If you doubt that man is by nature a predator, this book will inspire little in you but perhaps rage."" So begins South African hunter/writer Capstick (Death in the Long Grass), who now applies his gung-ho, macho/flip prose to anecdotes and advice about hunting Africa's ""Big Five"": the Cape buffalo, the rhino, the leopard, the elephant, and the lion. The Kenyan Cape buffalo is especially bullet-resistant, so B+LS=F. (""For the uninitiated, this means Buff + Lousy Shot = Funeral."") The rhino is especially nasty when it charges: ""Bloody hell!
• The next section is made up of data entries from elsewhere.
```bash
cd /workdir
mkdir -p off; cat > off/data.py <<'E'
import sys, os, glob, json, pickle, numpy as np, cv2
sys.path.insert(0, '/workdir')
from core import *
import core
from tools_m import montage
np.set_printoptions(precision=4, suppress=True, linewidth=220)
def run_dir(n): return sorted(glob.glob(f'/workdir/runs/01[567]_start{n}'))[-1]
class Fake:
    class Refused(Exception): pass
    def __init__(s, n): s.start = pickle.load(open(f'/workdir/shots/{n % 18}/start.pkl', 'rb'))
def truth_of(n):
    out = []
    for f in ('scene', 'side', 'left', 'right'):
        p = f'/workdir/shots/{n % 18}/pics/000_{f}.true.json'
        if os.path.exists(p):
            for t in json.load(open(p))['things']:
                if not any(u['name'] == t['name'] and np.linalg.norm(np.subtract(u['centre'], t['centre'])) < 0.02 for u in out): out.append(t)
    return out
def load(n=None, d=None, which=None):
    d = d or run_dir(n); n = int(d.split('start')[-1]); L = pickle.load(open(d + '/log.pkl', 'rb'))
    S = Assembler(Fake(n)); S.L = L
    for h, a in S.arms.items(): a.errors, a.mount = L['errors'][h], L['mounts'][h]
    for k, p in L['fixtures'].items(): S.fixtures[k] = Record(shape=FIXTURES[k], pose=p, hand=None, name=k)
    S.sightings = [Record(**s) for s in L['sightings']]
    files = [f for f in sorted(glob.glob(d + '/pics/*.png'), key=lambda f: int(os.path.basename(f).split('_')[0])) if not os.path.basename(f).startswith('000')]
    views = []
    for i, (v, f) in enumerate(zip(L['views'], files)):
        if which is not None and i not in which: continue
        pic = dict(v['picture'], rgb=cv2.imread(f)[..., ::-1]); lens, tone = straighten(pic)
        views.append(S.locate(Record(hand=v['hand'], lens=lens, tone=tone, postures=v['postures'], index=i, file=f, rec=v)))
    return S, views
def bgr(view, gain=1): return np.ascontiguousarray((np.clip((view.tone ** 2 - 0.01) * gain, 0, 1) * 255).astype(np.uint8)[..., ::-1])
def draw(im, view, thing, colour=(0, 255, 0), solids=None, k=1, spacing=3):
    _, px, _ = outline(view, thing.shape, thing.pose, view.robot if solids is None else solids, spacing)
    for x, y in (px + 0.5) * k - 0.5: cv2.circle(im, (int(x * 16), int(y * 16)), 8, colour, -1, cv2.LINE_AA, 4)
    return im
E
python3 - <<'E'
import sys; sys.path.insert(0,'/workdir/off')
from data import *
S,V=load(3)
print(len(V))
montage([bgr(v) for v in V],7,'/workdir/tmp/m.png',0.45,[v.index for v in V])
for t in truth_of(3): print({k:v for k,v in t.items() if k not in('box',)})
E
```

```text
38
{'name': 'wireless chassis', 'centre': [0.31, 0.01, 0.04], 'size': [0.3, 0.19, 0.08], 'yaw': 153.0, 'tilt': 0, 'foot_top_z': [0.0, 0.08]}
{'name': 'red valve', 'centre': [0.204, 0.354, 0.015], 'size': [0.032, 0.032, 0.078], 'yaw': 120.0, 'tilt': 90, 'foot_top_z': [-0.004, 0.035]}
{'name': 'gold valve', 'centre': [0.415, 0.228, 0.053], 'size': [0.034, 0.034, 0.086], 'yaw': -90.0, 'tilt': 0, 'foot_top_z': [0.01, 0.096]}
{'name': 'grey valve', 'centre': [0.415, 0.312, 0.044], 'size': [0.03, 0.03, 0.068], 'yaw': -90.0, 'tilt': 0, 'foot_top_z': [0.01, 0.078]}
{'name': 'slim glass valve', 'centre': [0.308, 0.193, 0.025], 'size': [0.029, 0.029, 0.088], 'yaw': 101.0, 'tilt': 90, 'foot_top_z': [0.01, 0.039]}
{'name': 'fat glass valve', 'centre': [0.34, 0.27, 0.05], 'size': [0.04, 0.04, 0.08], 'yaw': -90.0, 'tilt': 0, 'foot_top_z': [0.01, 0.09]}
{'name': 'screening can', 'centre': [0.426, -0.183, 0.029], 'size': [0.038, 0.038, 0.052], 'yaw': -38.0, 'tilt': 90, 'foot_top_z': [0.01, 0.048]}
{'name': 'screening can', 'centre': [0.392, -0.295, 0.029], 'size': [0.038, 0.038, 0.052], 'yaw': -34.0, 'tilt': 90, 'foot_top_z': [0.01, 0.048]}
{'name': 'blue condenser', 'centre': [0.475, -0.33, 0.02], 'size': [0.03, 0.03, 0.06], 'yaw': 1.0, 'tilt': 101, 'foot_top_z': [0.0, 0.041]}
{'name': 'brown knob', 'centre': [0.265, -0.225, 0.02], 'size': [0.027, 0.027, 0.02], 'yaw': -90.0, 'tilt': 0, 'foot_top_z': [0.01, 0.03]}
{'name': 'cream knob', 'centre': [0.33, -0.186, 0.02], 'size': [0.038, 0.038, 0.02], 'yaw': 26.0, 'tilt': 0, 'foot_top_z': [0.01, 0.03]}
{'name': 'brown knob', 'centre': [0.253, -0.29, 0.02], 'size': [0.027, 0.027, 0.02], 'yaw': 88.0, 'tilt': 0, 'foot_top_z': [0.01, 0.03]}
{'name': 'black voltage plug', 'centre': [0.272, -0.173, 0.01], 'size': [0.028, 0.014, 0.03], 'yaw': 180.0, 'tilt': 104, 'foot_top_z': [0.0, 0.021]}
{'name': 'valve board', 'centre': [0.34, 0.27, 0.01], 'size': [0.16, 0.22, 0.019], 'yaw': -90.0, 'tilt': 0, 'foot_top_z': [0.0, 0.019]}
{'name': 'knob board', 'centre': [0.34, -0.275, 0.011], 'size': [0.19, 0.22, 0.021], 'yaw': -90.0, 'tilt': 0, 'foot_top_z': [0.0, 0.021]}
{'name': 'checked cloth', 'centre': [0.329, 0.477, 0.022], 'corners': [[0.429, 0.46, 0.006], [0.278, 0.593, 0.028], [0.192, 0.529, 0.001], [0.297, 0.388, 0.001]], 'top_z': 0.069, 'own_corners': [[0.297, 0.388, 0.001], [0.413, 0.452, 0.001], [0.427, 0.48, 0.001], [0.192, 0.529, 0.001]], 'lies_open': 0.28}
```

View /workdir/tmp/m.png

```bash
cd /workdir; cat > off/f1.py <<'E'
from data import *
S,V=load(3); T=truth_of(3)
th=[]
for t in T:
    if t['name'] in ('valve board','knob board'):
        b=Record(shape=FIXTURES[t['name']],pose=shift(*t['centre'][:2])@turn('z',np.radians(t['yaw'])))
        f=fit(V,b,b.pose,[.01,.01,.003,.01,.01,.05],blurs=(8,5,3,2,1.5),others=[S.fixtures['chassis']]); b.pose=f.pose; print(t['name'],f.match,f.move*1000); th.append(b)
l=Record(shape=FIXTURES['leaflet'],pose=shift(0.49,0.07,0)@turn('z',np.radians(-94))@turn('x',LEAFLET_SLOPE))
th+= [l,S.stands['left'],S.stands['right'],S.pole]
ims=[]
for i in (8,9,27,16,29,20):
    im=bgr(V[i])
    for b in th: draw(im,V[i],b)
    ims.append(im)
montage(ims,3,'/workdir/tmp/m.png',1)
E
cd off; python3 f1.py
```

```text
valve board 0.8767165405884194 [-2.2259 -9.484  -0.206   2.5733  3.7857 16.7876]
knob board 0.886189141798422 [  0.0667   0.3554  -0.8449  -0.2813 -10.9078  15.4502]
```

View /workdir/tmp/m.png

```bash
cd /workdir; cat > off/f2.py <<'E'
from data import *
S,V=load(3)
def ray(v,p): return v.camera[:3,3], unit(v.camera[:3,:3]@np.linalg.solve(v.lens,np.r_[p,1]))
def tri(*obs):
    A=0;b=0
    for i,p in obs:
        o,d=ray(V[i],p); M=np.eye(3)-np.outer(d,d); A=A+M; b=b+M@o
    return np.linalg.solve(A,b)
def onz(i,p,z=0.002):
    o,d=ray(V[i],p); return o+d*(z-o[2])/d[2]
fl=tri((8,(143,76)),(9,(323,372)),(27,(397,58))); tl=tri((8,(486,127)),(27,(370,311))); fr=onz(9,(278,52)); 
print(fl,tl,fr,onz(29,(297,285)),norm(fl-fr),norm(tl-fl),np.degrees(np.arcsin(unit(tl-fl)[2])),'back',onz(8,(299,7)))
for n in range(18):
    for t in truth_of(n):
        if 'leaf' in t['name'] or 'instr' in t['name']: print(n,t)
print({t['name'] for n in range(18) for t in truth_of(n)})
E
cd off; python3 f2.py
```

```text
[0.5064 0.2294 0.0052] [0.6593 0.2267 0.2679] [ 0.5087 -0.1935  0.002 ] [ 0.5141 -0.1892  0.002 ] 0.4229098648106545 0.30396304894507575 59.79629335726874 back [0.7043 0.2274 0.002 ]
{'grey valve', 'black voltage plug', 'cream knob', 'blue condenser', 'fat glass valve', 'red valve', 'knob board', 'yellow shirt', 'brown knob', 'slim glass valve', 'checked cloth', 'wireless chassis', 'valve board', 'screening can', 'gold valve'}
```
A thunderbolt of panic tearing through you, you watch helplessly as the rhino closes in. . . . The willingness of a rhino to charge just about anybody or anything is due to three factors: poor eyesight, great curiosity, and a fabulously advanced state of stupidity."" The elephant is scarily huge--""More than a few adult diapers have been dampened by the most modest expression of vocal elephantine displeasure""--and the dangerous frontal brain shot is the most efficient way to hunt the Big E. As for the leopard, he's reliable: ""Wound him and you can absolutely count on him to try to bite big chunks out of you, claw you up worse than a bayonet practice dummy, and throw in disembowelment at no extra charge."" And there's the speedy lion too, of course--with much musing on the pain involved in ripping, tearing, biting, and mauling. Capstick used up many of his first-person stories in previous books, so much of the anecdotage here is out of the hunters' library: ""I think that the story recorded by the old Kenya hand Blayney Percival (not to be confused with Philip Percival) of a native hunter taking on a buffalo with his bush knife is one of the better I have read."" But Capstick's limited readership--die-hard armchair safari-goers--probably won't mind.